What is Familial Adenomatous Polyposis?

Familial Adenomatous Polyposis (FAP) is an inherited disorder characterized by the early onset of hundreds to thousands of polyps in the lining of the colon and rectum. These polyps are initially benign but have a high potential to turn into colorectal cancer if not properly managed.

How is Familial Adenomatous Polyposis Diagnosed?

Diagnosis of FAP typically involves a combination of family history, genetic testing, and clinical evaluation through colonoscopy. Genetic tests look for mutations in the APC gene, which is responsible for the disorder. Early diagnosis is crucial for managing the disease and reducing the risk of cancer development.

What are the Symptoms of Familial Adenomatous Polyposis?

The primary symptom of FAP is the presence of numerous polyps in the colon and rectum, which can cause symptoms like rectal bleeding, abdominal pain, and changes in bowel habits. Other symptoms may include dental abnormalities, benign skin and bone tumors, and congenital hypertrophy of the retinal pigment epithelium (CHRPE).

What is the Risk of Cancer in Familial Adenomatous Polyposis?

Individuals with FAP have an almost 100% risk of developing colorectal cancer by the age of 40 if the condition is not treated. The polyps usually begin appearing in the teenage years, and their number increases with age, significantly raising the risk of malignancy.

What are the Treatment Options for Familial Adenomatous Polyposis?

Treatment for FAP often involves a combination of surveillance and surgical interventions. Regular colonoscopy and polypectomy are performed to monitor and remove polyps. In more advanced cases, a prophylactic colectomy (surgical removal of the colon) may be recommended to prevent cancer. Additionally, medications like nonsteroidal anti-inflammatory drugs (NSAIDs) may help reduce polyp formation.

How Can Familial Adenomatous Polyposis Be Managed Long-Term?

Long-term management of FAP requires a multidisciplinary approach involving gastroenterologists, geneticists, surgeons, and other specialists. Regular monitoring and follow-up are essential to manage polyp growth and reduce cancer risk. Genetic counseling is also recommended for affected families to understand the implications and options for future generations.
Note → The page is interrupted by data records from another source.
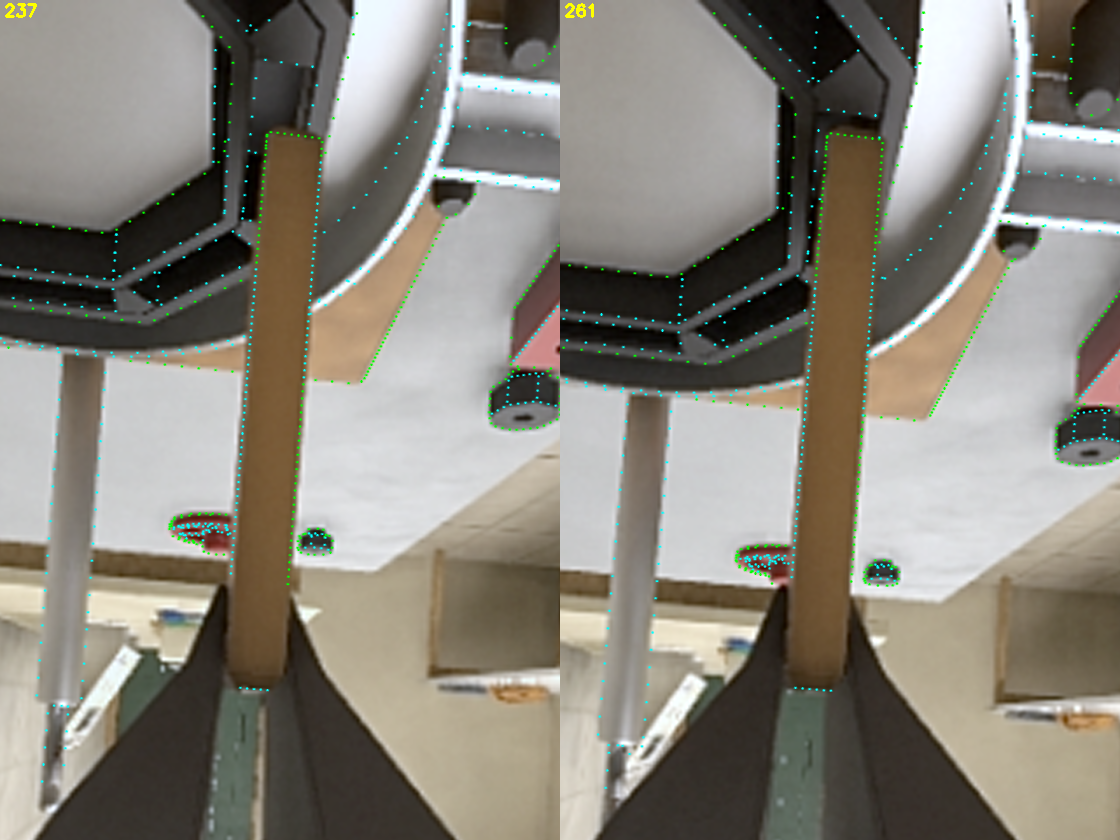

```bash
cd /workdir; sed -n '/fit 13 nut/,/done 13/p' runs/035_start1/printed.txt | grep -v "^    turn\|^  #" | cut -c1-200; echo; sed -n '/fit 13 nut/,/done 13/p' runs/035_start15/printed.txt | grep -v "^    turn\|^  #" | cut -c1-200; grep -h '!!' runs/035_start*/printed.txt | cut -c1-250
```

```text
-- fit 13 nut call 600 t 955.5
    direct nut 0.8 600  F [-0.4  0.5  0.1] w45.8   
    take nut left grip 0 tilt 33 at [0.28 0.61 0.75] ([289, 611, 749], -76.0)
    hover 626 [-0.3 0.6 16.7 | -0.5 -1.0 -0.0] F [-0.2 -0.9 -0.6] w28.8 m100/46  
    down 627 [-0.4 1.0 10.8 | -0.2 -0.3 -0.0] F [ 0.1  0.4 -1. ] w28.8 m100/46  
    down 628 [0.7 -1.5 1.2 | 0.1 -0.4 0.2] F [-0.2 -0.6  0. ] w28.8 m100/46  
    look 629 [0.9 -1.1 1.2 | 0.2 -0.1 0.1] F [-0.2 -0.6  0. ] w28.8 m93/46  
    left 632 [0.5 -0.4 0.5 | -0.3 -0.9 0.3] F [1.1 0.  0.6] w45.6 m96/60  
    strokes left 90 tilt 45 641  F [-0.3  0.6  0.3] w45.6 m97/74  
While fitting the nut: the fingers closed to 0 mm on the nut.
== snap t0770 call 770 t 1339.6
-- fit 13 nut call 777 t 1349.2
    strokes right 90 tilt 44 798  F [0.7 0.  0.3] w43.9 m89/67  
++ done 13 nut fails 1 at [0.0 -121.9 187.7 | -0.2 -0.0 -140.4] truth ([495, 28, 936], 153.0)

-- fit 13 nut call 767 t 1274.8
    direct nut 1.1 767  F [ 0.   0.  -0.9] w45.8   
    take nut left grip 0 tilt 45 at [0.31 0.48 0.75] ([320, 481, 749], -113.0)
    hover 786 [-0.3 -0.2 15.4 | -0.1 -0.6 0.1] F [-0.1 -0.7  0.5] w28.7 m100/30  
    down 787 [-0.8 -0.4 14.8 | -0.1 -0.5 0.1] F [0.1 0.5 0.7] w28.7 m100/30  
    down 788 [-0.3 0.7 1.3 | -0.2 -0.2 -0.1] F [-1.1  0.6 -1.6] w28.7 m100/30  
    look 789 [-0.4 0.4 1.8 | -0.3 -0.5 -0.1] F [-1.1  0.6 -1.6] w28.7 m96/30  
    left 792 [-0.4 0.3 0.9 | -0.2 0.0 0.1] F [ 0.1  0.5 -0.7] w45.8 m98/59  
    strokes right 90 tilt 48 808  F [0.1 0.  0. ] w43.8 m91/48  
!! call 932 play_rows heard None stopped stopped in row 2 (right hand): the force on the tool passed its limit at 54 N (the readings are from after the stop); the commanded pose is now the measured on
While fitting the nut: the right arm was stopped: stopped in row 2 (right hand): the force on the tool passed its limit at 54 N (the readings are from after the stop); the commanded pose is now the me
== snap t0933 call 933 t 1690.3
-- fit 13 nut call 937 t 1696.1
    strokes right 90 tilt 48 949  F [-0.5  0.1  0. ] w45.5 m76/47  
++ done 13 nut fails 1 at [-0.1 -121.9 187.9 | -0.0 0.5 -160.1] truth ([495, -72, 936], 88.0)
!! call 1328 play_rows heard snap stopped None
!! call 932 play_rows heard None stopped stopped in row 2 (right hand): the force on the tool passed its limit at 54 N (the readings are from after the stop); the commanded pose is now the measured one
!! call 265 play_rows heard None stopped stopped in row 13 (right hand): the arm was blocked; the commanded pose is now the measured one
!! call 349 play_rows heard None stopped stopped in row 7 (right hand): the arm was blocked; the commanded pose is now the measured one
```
What is the Role of Genetic Counseling in Familial Adenomatous Polyposis?

Genetic counseling plays a crucial role in managing FAP. It helps affected individuals and their families understand the hereditary nature of the disorder, the risks involved, and the importance of genetic testing. Counseling also provides guidance on preventive measures, treatment options, and family planning.

Is There Any Way to Prevent Familial Adenomatous Polyposis?

Currently, there is no way to prevent the genetic mutation that causes FAP. However, early detection through genetic testing and proactive management can prevent the progression to colorectal cancer. Individuals with a family history of FAP should undergo genetic screening to identify the presence of the APC mutation early in life.

What Research is Being Conducted on Familial Adenomatous Polyposis?

Ongoing research on FAP focuses on understanding the genetic mechanisms behind the disorder, improving early detection methods, and developing new treatments to prevent polyp formation and progression to cancer. Clinical trials are also investigating the efficacy of various pharmacological agents in managing FAP.